As of 2024, Machado-Allison had authored more than one hundred scientific papers and books dealing with systematics, evolution, ecology, and conservation of fishes and continental aquatic environments, as well as environmental impact studies. His research has focused particularly on the diversity and conservation of freshwater fishes in Venezuela and South America. The Council for Scientific and Humanistic Development of the Central University of Venezuela (CDCH-UCV) published his book Los peces de los llanos de Venezuela: un ensayo sobre su historia natural.

He is a member of several scientific societies and has collaborated with the Venezuelan Fish Foundation.
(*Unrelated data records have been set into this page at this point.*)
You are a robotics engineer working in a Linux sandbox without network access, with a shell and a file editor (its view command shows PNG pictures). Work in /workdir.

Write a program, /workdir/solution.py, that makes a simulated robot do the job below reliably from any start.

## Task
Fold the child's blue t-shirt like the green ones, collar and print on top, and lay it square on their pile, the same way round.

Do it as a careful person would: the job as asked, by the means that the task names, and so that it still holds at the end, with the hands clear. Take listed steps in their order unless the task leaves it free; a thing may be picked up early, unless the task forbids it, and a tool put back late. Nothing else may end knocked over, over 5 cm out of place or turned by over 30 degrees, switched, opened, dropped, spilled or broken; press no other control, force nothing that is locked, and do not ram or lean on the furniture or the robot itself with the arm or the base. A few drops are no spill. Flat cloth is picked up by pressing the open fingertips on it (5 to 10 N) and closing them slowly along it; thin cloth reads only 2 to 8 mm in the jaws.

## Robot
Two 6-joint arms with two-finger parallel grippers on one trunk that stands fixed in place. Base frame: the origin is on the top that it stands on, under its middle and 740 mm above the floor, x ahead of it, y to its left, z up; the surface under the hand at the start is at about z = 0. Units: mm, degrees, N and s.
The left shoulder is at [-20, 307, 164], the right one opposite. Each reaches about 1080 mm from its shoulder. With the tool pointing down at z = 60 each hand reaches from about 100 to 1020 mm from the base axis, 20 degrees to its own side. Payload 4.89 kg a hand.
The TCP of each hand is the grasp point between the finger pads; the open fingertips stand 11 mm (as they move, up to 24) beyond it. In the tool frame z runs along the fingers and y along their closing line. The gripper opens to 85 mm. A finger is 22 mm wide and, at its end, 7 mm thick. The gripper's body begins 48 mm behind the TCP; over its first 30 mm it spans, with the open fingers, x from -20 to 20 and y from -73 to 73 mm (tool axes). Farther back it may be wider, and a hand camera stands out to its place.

He has received numerous national and international distinctions, including the Silver Apple Award in the United States for work related to biodiversity in Venezuela.

==Selected publications==

- Machado-Allison, Antonio, and William Fink. Los peces caribes de Venezuela: Diagnosis, claves, aspectos ecológicos y evolutivos. Ediciones CDCH, Colección Monografías, 1996.
- Machado-Allison, Antonio. Los peces de los llanos de Venezuela: Un ensayo sobre su historia natural. Ediciones CDCH, Colección Estudios, 2005. The work has subsequently been reissued in revised editions; a digital edition was published jointly by the Central University of Venezuela and the Academy of Physical, Mathematical and Natural Sciences.
- Machado-Allison, Antonio, and Alexis Rodríguez-Acosta. Animales venenosos y ponzoñosos de Venezuela: un manual para el mejor conocimiento biomédico de los accidentes ocasionados por animales venenosos. Ediciones CDCH, Colección Estudios, 2005, 108 pp.
- Machado-Allison, Antonio, and E. Buroz, eds. Desarrollo de los estudios ambientales en Venezuela 2000-2012. Academy of Physical, Mathematical and Natural Sciences, Technical Advisory Commission on the Environment, 2015, 382 pp.
- Bifano, C.; Bonalde, I.; Machado-Allison, A.; Machado-Allison, C.; Mostany, J.; Paz, J. L.; and Pujol, F. La institucionalización de la ciencia en Venezuela, pp. 167–254. In La pérdida de la institucionalidad en Venezuela. Inter-Academic Committee, Palace of the Academies, Caracas, 2015.
- Fink, William, and Antonio Machado-Allison. "Three new species of piranhas from Brazil and Venezuela." Ichthyological Exploration of Freshwaters, 2(1): 57–75, 1992.
- Cione, Alberto; Dahdul, Wasila; Lundberg, John; and Antonio Machado-Allison. "Megapiranha paranensis, a new genus and species of Serrasalminae (Characidae, Teleostei) from the Upper Miocene of Argentina." Journal of Vertebrate Paleontology, 29(2): 350–358, 2009.
- Machado-Allison, Antonio. "Mining in Venezuela: its effects on the environment and human health", pp. 347–362. In Cristiano Araujo and Candida Shin (eds.), Ecotoxicology in Latin America, Section 2: Environmental Risk in Freshwater Ecosystems. Nova Publishers, 2017, 591 pp.
- Lasso, Carlos, and Antonio Machado-Allison. Sinopsis de las especies de la Familia Cichlidae presentes en la Cuenca del Río Orinoco. Claves, diagnosis, aspectos bio-ecológicos e ilustraciones. 2nd digital edition. Serie Peces de Venezuela. Centro Museo, Institute of Zoology and Tropical Ecology (UCV); Museum of Natural History La Salle; Alexander von Humboldt Biological Resources Research Institute, Bogotá; and College of the Environment, Wesleyan University, Connecticut.
- Lasso, Carlos A.; Machado-Allison, Antonio; Pérez-Díaz, Carlos E.; and Faccini-Martínez, Álvaro A., eds. Guía biomédica: Exposición con animales acuáticos en el norte de Sudamérica y el Caribe. Alexander von Humboldt Institute and Grupo Soul, Bogotá, Colombia.